In Grantham, where 4,000 people were left without electricity, the twister could be seen three miles away in jet black skies by people who stood in brilliant sunshine.
In Wolverhampton, the emergency services used dinghies to evacuate more than 100 families from their houses as four feet of water flooded part of the town. At one stage, Cannock was described by police as being "like an island", with 700 people effectively cut off by flash floods. Staffordshire Ambulance Service's non-emergency phone lines were knocked out and thousands of homes lost power.

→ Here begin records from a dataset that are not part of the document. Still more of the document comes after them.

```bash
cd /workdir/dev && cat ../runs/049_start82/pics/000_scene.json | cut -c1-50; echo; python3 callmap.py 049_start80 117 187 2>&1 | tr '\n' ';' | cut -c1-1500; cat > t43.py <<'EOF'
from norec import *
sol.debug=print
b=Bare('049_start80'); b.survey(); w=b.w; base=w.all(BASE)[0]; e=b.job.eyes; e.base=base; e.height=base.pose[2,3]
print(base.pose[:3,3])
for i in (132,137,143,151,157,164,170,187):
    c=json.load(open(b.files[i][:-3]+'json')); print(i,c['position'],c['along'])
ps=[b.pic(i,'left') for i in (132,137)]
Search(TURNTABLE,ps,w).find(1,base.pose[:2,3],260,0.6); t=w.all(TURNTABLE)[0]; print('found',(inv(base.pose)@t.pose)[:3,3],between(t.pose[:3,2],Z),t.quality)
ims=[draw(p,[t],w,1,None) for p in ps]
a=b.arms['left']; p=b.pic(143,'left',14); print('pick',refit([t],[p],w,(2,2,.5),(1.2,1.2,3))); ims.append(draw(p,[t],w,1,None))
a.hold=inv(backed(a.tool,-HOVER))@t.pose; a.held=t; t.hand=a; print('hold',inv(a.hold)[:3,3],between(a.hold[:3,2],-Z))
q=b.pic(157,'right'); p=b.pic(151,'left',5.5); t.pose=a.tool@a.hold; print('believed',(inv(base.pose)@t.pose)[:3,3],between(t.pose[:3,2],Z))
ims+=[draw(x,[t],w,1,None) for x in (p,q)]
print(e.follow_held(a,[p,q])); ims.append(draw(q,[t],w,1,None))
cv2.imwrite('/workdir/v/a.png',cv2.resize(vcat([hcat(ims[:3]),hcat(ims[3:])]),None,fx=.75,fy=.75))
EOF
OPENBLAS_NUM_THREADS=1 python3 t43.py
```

In Birmingham, the 150ft high column that whistled upWellman Croft and damaged at least 21 homes in the cul-de-sac could only be seen by the bin bags, fencing, leaves and plants it was pulling up, according to one of the residents, Geoff Turford. "I was sat in the back window and I thought it was going to break," said Mr Turford, 76. "The next thing I saw was a dustbin bag come up from the street and fly past the window like a kite. Then the branches of trees started bending ... you could see where it was going by the debris it was pulling up into the air."
At David Oakley's house, partially covered by a green tarpaulin as he mopped up yesterday, pictures crashed from walls before a large hole was torn in his roof.
The tornado was at least as powerful as Britain's last twister at Selsey, West Sussex, in January last year which had wind speeds of 100mph and was a quarter of a mile wide. It caused pounds 2m worth of damage. However, compared with the mile-wide tornado which hit Oklahoma and Kansas earlier this year, it was a breeze. Wind speeds in the American storm reached 250mph, leaving at least 34 people dead and more than 1,000 homes destroyed in Oklahoma City alone.
There are 33 tornadoes on average in Britain every year according to Terence Meaden at the UK's Tornado and Storm Research Organisation. "There were nine on 14 May," he said, "but after the BBC's Twister Week on television last week a lot of people have been alerted who would not realise what they were seeing."
Tornadoes occur when warm air masses and cold air masses collide over land. As humid air spirals up to meet cool air, it is replaced by air which is sucked in faster and faster until the whole mass is rotating furiously - and causing damage.